I found old journals. So my Christmas present to you is that I will post some of the more interesting entries between now and Christmas. Because nothing says "Christ is born" like my own personal humiliation via the internet.
Let me tell you about Ben. He makes me believe in love at first sight. (Oh. Great. I'm already ready to die because now I know how this love story would have ended, and let me just say it would have involved a trailer park and starring on an episode of Cops. 17 year old me didn't date a lot.) He's adorable, but not gorgeous or anywhere close to perfect. I don't know him very well, but we have really good chemistry. (At least I didn't call it "a connection".) I know he has a really playful, goodnatured personality. (He was a pothead.) I know he just broke up with his long time girlfriend because she cheated on him several times. But they were not together last August, because he was talking to me and stopped because she lived in Dover. Where he lives. (Long time is relative at 17, I guess.) That's our main problem - 100 miles and a mountain. (He was a pothead. A meth dealing pothead.
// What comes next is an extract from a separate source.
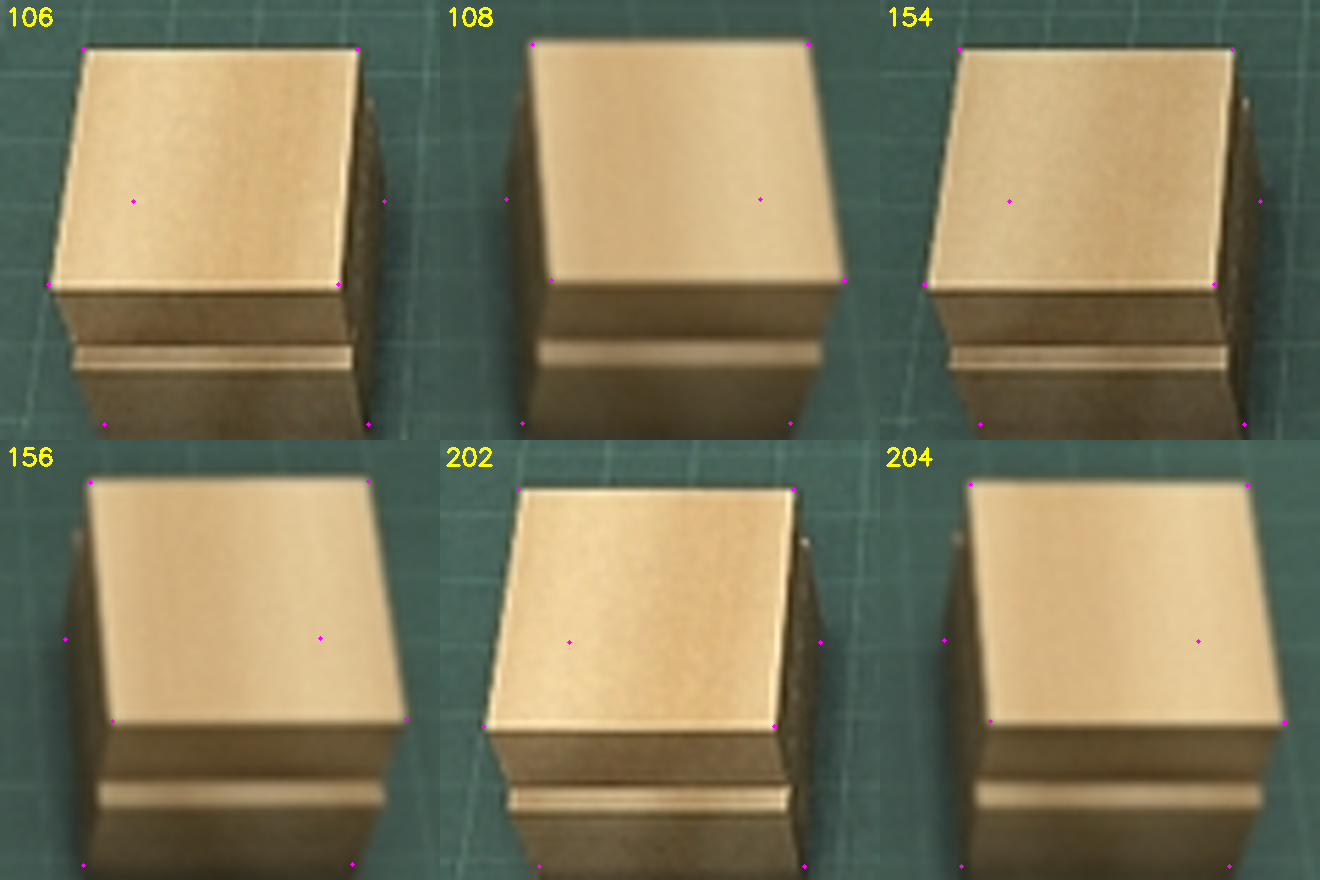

But you know, the distance and the mountain, that's the important stuff.)I really really like him so much. (Not the first pothead I really really liked so much) I know that he likes me too, but I'm afraid that Ben will let the distance stop us from having a relationship that could be very mutually satisfying.
There are so many things I could say about that last line, but I think it will be more mutually satisfying to let it speak for itself.